Анатомия террора - читать онлайн книгу. Автор: Юрий Давыдов, Леонид Ляшенко cтр.№ 57

читать книги онлайн бесплатно
 
 

Онлайн книга - Анатомия террора | Автор книги - Юрий Давыдов , Леонид Ляшенко

Cтраница 57
читать онлайн книги бесплатно

Повременная печать тоже занимала графа Дмитрия Андреевича. У него вызрел проект устроения газет и журналов. Прекрасный проект: обратить прессу в подобие правительственного департамента, а журналистов – в департаментских чиновников, разве что без форменного сюртука. Но то был, к сожалению, дальний идеал. И скрепя сердце министр пробавлялся некоторыми «совершенствованиями». Он сократил число вопросов, дозволенных газетной странице; делил редакторов на любимчиков и постылых: наставлял главное управление по делам печати, чтоб чаще крушило указаниями, напоминаниями, упреждениями.

В середине сентября министр потребовал очередного запретительного циркуляра. Циркуляр этот, меченный порядковым номером, настрого заказывал распространяться о полицейских мерах, которые последуют по случаю погребения писателя, умершего близ Парижа.

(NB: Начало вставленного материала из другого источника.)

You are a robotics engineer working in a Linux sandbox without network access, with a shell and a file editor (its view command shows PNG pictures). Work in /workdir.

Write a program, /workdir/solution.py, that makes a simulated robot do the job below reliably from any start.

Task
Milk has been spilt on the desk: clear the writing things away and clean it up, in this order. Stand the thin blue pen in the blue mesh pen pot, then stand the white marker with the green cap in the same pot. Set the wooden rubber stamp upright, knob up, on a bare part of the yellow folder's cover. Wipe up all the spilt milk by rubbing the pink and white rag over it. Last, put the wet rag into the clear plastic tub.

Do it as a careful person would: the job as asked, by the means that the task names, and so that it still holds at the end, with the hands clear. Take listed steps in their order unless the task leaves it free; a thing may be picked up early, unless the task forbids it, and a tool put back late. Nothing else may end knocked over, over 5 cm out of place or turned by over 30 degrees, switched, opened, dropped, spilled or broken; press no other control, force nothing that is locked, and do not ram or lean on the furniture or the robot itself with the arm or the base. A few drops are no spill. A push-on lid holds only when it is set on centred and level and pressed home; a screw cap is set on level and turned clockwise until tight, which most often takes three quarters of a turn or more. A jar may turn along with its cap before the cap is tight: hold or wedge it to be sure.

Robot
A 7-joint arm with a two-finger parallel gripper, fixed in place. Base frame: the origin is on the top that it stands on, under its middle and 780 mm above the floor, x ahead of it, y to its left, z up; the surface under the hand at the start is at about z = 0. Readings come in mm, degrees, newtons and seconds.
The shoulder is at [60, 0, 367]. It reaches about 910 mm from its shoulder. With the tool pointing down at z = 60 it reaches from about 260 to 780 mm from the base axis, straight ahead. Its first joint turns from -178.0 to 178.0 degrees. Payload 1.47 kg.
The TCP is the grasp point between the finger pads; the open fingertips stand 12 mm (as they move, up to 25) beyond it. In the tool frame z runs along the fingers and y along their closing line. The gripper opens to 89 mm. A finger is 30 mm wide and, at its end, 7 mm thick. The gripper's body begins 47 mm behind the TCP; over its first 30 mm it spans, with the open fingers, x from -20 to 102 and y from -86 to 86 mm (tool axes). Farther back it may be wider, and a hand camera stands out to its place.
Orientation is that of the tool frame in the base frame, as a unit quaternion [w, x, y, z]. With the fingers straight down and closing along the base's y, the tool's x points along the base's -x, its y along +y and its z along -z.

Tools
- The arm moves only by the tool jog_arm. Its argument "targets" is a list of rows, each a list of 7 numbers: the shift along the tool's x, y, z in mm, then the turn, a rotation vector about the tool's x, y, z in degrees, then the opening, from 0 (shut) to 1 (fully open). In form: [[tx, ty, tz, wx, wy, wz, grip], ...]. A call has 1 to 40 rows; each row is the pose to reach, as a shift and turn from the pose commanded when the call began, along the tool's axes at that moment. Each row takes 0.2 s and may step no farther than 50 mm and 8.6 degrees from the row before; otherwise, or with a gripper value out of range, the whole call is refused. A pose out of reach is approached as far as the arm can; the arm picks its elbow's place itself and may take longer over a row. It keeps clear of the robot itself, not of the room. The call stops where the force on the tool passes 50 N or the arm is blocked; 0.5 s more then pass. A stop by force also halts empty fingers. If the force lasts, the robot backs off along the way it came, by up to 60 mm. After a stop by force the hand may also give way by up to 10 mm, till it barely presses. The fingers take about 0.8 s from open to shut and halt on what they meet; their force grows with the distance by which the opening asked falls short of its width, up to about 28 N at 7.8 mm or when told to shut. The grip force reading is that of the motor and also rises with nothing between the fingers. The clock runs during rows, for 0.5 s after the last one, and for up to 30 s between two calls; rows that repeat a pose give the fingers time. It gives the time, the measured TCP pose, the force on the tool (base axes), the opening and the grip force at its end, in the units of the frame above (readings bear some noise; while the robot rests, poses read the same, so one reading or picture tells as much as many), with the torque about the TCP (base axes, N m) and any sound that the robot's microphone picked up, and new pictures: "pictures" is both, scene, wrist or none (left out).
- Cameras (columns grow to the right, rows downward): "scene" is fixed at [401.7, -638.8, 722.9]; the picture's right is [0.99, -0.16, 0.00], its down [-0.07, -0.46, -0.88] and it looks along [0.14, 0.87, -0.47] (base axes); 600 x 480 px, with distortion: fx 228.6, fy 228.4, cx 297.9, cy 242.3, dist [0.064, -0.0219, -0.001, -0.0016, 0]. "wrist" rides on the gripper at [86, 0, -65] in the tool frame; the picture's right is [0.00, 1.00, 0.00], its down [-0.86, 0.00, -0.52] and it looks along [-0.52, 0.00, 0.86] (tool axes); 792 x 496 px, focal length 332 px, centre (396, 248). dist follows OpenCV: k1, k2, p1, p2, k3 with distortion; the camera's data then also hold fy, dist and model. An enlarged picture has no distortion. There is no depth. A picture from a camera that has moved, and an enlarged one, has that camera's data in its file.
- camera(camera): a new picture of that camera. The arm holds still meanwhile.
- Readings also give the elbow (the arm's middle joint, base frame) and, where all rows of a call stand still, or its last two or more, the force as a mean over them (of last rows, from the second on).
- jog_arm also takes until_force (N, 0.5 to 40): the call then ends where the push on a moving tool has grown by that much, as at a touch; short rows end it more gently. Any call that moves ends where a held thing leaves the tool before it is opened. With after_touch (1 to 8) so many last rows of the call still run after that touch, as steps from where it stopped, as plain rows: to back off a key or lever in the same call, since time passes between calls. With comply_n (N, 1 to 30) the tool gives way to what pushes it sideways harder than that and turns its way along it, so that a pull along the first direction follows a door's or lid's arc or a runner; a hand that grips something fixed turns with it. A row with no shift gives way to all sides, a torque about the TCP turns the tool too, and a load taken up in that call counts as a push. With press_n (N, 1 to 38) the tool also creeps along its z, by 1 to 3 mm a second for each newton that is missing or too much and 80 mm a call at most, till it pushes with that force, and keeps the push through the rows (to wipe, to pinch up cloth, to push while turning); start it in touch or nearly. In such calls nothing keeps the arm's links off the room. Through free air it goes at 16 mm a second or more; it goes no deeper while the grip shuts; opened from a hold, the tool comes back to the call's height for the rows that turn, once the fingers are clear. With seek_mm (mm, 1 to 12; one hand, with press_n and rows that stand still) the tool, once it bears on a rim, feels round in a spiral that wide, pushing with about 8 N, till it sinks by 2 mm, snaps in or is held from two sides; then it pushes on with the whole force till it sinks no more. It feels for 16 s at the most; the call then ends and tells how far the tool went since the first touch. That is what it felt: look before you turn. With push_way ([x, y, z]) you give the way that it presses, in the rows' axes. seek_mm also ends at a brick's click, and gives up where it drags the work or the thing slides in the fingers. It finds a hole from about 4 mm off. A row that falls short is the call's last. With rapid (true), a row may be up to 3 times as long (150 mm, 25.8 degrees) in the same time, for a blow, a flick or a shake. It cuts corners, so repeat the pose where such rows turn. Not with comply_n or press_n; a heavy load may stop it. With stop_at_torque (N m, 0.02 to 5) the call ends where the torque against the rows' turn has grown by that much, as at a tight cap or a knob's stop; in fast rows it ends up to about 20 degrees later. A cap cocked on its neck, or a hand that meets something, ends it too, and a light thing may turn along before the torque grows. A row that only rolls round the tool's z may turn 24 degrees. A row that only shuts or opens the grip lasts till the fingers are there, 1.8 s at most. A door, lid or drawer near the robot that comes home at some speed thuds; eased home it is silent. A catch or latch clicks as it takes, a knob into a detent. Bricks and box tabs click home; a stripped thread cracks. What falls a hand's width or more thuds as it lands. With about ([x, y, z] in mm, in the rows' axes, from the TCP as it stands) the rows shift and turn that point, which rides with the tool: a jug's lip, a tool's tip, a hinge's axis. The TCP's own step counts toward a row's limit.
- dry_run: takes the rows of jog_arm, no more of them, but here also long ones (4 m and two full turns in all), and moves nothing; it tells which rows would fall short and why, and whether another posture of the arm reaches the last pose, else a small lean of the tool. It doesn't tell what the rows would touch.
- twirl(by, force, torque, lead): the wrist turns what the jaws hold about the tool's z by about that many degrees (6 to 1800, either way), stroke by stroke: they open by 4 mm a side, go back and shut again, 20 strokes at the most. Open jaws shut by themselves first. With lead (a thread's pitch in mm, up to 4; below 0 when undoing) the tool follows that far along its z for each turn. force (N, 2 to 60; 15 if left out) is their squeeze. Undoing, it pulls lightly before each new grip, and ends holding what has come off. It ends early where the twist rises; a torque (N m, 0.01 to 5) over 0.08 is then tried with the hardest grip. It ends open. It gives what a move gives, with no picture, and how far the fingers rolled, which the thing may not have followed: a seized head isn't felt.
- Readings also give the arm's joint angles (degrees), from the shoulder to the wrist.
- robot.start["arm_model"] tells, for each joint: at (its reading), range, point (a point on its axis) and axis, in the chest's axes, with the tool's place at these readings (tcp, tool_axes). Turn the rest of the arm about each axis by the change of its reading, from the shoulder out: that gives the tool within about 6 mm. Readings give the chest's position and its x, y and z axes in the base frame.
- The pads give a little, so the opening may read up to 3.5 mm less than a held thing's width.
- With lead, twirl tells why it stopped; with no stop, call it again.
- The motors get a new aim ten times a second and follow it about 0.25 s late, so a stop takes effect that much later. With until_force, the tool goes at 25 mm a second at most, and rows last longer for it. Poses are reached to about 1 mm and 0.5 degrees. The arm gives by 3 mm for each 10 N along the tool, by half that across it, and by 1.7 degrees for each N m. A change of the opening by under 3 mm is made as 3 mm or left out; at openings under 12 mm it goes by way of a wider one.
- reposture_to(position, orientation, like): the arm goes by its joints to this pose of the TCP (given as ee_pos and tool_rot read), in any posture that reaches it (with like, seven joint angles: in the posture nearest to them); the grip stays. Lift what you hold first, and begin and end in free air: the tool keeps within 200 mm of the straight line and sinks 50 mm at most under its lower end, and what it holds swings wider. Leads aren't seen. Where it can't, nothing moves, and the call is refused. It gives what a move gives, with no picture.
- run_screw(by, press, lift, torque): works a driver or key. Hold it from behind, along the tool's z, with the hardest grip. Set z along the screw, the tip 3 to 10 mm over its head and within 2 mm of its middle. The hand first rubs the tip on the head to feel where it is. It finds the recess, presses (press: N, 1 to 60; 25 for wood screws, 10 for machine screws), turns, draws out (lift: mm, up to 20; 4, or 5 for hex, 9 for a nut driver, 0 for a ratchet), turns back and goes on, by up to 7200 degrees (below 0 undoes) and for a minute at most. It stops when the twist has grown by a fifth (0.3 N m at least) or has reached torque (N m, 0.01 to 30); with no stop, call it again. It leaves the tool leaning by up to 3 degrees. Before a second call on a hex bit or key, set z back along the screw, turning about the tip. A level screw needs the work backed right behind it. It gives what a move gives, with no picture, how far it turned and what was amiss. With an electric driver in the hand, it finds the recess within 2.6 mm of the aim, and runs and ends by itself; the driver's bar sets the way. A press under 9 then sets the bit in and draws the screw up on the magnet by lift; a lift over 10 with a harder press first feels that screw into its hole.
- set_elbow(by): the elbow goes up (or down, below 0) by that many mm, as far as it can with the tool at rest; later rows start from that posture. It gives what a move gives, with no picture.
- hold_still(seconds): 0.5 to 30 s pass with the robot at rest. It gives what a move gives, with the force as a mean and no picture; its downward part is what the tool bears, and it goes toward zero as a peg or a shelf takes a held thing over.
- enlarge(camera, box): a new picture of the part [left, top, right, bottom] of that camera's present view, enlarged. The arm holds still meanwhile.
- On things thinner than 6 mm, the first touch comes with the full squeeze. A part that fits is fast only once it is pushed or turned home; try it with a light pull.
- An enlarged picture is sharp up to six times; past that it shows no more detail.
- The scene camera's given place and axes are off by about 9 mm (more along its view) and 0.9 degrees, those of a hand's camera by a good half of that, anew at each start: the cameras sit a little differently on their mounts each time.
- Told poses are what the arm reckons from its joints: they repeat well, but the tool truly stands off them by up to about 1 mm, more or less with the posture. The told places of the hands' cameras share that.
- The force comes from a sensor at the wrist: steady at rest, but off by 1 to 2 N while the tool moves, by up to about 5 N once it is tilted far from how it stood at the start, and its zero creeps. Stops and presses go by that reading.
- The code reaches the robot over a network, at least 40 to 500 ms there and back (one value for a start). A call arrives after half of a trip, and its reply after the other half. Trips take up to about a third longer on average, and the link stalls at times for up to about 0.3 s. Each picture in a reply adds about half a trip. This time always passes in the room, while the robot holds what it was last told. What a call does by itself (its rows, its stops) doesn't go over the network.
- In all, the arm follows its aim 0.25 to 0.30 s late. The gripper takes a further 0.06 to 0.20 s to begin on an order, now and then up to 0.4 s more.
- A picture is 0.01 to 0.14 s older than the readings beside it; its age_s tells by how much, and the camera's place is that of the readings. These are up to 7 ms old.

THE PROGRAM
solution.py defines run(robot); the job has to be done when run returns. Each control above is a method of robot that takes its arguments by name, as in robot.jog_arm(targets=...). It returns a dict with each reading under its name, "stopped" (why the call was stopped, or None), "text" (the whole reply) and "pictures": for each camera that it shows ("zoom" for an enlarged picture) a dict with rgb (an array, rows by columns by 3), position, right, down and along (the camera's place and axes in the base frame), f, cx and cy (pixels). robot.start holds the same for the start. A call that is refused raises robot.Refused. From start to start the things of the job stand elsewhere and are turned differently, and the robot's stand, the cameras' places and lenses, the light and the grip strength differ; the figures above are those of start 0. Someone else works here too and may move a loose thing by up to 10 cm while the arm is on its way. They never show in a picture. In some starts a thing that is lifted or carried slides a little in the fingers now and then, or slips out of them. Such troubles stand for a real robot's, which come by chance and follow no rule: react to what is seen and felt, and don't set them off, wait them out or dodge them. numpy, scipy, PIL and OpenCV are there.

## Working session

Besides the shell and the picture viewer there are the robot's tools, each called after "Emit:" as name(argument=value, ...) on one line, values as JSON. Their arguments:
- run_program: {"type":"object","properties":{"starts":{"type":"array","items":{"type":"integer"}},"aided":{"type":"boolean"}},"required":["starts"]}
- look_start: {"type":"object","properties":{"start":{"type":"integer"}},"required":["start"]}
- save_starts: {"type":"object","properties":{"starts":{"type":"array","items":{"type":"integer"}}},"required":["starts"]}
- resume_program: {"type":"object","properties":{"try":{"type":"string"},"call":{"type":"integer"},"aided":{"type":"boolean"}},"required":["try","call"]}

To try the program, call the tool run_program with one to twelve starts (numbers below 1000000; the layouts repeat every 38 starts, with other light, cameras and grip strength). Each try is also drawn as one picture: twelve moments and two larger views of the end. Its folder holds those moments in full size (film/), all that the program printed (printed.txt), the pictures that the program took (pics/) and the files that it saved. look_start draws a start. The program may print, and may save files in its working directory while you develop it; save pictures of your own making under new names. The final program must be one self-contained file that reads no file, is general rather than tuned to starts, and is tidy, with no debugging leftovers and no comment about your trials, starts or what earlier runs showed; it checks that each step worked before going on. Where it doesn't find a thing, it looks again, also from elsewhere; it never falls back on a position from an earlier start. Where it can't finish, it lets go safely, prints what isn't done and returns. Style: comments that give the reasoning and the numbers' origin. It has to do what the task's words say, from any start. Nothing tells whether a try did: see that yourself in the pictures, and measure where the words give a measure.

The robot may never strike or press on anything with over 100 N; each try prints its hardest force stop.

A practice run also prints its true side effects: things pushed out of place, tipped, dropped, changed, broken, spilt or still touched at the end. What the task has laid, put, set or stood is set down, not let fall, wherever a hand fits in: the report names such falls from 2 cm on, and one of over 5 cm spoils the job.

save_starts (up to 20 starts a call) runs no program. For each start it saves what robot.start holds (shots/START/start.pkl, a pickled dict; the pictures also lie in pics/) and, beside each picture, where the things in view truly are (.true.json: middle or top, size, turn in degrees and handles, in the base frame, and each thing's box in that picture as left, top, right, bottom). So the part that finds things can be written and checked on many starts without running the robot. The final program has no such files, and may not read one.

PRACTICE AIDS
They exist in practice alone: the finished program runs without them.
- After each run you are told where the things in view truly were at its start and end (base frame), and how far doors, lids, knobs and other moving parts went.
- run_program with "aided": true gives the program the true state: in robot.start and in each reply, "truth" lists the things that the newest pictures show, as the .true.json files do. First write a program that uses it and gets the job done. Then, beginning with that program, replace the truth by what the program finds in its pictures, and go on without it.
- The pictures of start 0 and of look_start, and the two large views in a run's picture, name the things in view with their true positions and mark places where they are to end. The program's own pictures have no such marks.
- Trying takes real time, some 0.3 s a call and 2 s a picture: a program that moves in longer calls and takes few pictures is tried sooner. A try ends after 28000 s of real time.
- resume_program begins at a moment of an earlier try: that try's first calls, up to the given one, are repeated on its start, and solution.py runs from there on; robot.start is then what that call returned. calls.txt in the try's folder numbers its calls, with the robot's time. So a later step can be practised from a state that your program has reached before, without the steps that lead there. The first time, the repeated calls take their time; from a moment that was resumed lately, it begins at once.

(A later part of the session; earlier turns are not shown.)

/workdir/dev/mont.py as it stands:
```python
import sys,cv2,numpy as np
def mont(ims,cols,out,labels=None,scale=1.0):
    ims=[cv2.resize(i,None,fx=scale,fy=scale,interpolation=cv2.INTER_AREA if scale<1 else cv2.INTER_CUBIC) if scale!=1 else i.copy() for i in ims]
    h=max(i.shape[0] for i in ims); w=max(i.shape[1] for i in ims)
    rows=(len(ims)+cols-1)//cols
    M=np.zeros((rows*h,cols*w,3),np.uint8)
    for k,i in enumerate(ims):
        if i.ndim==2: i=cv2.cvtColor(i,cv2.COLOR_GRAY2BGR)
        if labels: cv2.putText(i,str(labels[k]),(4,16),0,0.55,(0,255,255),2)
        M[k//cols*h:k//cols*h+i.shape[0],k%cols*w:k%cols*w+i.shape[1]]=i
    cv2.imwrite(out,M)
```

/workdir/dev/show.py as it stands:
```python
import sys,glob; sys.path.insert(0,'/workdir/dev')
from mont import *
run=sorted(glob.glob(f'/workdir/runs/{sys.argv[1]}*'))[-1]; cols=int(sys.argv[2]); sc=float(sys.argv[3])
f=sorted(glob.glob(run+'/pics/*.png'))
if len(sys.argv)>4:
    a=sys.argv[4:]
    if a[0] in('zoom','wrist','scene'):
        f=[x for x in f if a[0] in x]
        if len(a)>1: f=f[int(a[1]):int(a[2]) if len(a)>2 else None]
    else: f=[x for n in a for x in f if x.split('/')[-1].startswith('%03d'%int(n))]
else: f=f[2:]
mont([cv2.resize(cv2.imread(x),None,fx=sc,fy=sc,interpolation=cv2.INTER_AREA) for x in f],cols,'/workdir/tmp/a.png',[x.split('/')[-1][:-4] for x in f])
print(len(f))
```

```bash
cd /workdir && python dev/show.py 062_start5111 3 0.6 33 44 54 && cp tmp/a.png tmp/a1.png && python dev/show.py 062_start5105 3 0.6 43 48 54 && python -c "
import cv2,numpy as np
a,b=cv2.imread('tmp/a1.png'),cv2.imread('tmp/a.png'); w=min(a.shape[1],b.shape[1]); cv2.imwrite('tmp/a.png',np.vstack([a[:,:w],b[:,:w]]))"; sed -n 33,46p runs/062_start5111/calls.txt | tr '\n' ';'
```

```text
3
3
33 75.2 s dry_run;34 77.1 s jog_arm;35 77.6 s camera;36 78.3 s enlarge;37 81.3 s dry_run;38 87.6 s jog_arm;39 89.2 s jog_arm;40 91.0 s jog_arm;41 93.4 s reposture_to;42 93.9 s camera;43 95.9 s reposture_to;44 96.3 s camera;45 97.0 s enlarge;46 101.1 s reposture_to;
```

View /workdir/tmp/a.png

Между тем в кабинете директора полиции, голом и чистом, как операционная, в кабинете Вячеслава Константиновича Плеве, происходили совещания, имеющие целью выработку помянутых распоряжений.

И сам фон Плеве и его сослуживцы смолоду восхищались творениями писателя, тело которого везли теперь в Россию, чтобы предать глинистой земле Литераторских мостков. Вячеслав Константинович, помощники его и советники – все, кто серьезно и вдумчиво, как штабные в канун сражения, составляли полицейскую диспозицию и указания распорядителям похорон, – все эти министерские чиновники были бы удивлены и обижены, назови их кто-нибудь варварами. Нет, они лишь озабочивались соблюдением порядка. Они не могут допустить, чтобы похороны дали повод для возмутительных речей. Да ведь ежели вникнуть, то при жизни Ивана Сергеевича крайняя публика неоднократно его ругала, а нынче, видите ли, там, в Париже, печатно заявляют, что он помогал революции и нравственно и деньгами.

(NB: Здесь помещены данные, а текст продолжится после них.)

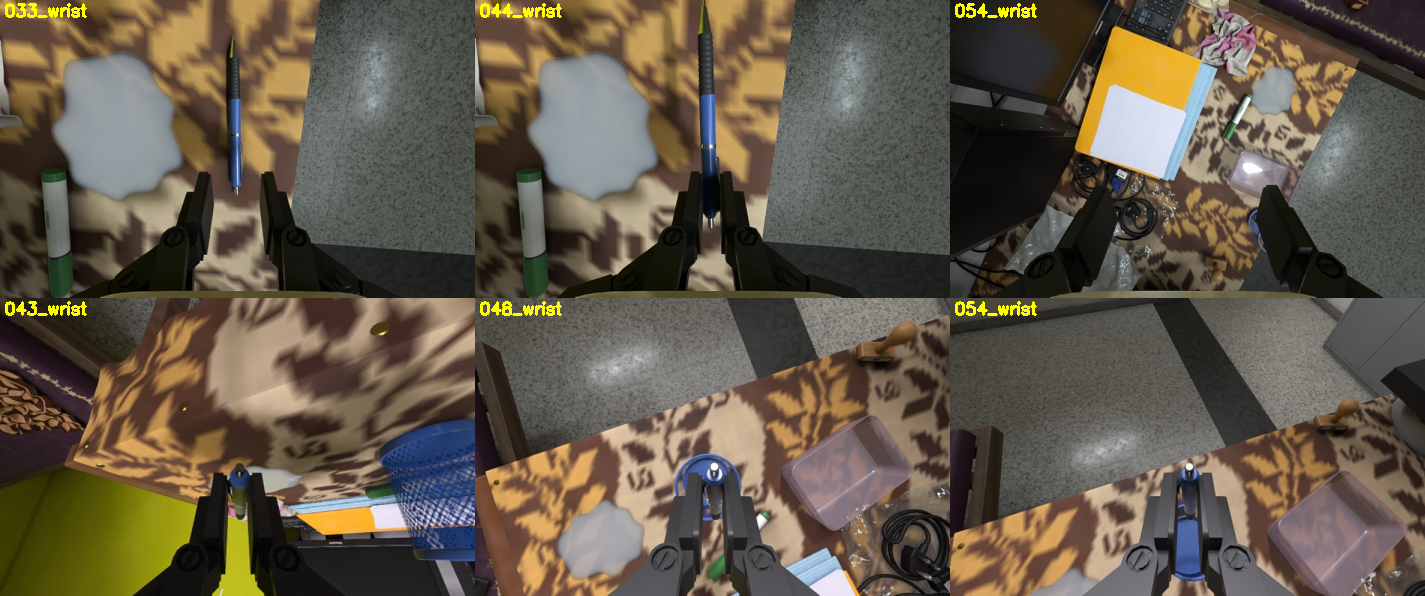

Указания Комитету литературного фонда, распоряжавшегося похоронами (Плеве зачеркнул: «похоронами», написал: «печальной церемонией»), отлились в десяток четких, почти воинских пунктов; распоряжения по полиции – в девять параграфов.

Это было в тот самый день, когда поезд с телом покойного отошел от перрона Северного вокзала в Париже.

Два дня спустя, ночью, поезд миновал Берлин, и немецкие писатели во главе со Шпильгагеном не сумели возложить венок, о чем русский департамент полиции был извещен телеграфно.

– Наши готовы? – осведомился граф Дмитрий Андреевич, удовлетворенно поглаживая телеграфный бланк.

– Совершенно готовы, ваше сиятельство, – заверил Плеве.

И точно, на всех российских железнодорожных станциях, начиная от пограничной Вержболово, в городах Вильне и Пскове уже «приняли безо всякой огласки, с особой осмотрительностью меры к тому, чтобы не делано было торжественных встреч».

Сколь ни был равнодушен к похоронам подполковник Судейкин, служебное положение обязывало, и он аккуратно снабжал директора департамента выжимками из агентурных донесений.

В литературной среде, в редакциях инспектор тоже располагал секретными осведомителями. Но Георгий Порфирьевич привык иметь дело с революционерами террористической закваски, а потому и не придавал серьезного значения клубным витийствам в Новом переулке или в Приказчичьем, на Владимирской.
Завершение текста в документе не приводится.